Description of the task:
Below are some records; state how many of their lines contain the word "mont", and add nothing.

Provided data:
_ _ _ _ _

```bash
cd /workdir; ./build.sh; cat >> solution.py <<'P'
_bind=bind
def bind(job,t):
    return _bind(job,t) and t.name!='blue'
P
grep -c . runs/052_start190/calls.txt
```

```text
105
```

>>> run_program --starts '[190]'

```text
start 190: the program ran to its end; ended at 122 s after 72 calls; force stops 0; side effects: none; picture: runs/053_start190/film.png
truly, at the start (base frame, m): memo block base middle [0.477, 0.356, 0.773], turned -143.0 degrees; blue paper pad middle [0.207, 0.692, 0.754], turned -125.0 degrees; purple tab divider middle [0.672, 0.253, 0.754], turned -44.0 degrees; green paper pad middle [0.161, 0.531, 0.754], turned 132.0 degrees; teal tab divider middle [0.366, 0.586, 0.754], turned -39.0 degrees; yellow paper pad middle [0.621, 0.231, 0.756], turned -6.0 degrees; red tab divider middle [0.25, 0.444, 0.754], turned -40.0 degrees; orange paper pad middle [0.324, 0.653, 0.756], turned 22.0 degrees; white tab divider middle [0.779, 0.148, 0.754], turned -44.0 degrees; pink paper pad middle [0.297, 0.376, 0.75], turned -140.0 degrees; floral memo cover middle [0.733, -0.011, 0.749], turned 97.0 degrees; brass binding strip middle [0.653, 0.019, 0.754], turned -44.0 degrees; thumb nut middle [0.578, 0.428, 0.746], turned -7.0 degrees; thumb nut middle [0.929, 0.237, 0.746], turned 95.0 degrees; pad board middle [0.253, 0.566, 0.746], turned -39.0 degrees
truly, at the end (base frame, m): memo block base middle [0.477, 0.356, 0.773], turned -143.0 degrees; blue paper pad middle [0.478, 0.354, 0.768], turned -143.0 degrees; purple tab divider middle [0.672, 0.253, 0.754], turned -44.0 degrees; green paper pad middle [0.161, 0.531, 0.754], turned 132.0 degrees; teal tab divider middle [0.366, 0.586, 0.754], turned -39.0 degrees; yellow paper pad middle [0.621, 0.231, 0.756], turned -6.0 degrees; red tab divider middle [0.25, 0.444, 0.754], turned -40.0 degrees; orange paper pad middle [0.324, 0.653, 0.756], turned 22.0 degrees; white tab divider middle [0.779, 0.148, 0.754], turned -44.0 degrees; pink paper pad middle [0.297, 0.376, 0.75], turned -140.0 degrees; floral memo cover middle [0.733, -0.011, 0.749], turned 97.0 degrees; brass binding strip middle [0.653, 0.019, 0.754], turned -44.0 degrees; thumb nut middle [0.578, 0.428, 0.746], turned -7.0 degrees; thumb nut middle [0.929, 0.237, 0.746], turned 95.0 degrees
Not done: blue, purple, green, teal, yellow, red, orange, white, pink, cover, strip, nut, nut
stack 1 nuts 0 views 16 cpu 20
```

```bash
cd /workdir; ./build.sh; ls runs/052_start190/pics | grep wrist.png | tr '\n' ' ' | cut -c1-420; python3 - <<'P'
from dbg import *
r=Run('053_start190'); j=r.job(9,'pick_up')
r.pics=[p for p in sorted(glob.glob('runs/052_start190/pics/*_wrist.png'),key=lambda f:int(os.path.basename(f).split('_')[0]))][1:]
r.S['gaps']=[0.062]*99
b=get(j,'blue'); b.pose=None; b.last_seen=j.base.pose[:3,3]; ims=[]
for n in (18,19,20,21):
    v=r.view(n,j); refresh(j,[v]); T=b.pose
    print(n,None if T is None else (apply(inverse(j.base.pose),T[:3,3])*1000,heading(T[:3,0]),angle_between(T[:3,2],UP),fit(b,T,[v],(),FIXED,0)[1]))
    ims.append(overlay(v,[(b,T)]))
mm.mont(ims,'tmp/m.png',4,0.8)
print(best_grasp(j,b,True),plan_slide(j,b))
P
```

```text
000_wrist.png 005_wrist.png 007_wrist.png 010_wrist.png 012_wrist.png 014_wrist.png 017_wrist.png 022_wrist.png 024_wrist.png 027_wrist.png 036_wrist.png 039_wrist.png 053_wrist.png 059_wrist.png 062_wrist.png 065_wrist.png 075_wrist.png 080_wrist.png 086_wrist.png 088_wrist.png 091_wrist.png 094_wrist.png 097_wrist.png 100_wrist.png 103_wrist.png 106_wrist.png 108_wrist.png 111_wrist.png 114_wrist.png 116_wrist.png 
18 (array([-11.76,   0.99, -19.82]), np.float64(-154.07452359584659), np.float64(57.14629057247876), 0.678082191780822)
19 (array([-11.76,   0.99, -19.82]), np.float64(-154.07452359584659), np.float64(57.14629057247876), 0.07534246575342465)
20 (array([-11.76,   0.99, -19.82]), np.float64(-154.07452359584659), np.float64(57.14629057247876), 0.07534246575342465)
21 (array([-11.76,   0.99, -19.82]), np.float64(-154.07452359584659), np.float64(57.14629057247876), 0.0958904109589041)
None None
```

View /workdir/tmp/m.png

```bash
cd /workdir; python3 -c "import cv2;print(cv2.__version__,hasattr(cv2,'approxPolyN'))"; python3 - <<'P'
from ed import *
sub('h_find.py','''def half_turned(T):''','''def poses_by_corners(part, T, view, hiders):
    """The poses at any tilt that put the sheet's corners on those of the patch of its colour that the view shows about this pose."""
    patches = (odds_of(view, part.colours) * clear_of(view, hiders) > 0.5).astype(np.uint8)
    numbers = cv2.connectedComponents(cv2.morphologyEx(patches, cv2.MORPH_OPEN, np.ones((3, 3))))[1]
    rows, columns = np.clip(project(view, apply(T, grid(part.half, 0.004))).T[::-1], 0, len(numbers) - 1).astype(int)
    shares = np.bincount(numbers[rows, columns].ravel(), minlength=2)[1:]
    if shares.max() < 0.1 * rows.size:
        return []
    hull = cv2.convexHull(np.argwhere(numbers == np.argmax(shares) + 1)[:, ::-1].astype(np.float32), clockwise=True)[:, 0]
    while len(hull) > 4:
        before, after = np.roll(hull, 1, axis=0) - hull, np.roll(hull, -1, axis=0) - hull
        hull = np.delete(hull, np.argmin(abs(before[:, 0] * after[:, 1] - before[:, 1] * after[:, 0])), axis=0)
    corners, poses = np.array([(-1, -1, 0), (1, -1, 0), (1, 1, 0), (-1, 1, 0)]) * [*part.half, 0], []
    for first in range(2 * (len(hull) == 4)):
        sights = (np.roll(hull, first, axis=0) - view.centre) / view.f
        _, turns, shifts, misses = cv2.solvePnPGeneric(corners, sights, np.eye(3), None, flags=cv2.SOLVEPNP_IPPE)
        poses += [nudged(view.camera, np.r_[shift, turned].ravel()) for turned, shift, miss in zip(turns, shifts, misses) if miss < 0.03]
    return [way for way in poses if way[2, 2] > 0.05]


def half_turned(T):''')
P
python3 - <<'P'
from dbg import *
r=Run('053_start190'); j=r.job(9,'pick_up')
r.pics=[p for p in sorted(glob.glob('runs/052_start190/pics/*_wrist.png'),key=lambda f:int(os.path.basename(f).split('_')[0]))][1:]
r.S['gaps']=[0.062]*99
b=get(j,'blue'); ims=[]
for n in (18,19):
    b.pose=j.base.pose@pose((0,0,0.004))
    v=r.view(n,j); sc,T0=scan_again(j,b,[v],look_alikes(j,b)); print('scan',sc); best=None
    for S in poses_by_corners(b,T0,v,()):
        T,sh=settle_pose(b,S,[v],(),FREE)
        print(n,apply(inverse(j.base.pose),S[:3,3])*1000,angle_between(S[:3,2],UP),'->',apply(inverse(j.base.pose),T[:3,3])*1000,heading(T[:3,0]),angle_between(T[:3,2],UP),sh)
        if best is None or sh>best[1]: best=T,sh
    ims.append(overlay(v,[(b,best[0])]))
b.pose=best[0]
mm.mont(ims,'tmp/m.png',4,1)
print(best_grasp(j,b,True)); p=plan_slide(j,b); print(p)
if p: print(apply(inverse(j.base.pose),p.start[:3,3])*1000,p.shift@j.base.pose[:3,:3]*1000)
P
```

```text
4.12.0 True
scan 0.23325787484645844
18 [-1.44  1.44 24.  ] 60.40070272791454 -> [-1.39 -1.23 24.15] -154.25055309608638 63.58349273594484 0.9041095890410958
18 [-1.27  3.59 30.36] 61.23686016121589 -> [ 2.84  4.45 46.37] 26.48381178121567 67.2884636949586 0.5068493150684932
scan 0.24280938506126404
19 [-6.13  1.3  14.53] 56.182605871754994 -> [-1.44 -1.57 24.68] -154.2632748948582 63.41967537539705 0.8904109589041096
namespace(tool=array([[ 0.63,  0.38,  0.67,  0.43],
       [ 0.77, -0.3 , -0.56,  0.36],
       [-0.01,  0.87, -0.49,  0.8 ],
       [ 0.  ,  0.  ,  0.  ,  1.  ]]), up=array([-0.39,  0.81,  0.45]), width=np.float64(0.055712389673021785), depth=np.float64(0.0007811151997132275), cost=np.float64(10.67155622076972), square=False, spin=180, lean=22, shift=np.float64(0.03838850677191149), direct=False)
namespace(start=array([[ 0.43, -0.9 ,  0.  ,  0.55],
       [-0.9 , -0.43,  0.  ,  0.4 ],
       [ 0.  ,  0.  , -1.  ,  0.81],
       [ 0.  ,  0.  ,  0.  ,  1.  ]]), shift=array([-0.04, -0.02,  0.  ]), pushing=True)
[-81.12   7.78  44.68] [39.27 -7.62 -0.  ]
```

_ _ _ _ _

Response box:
2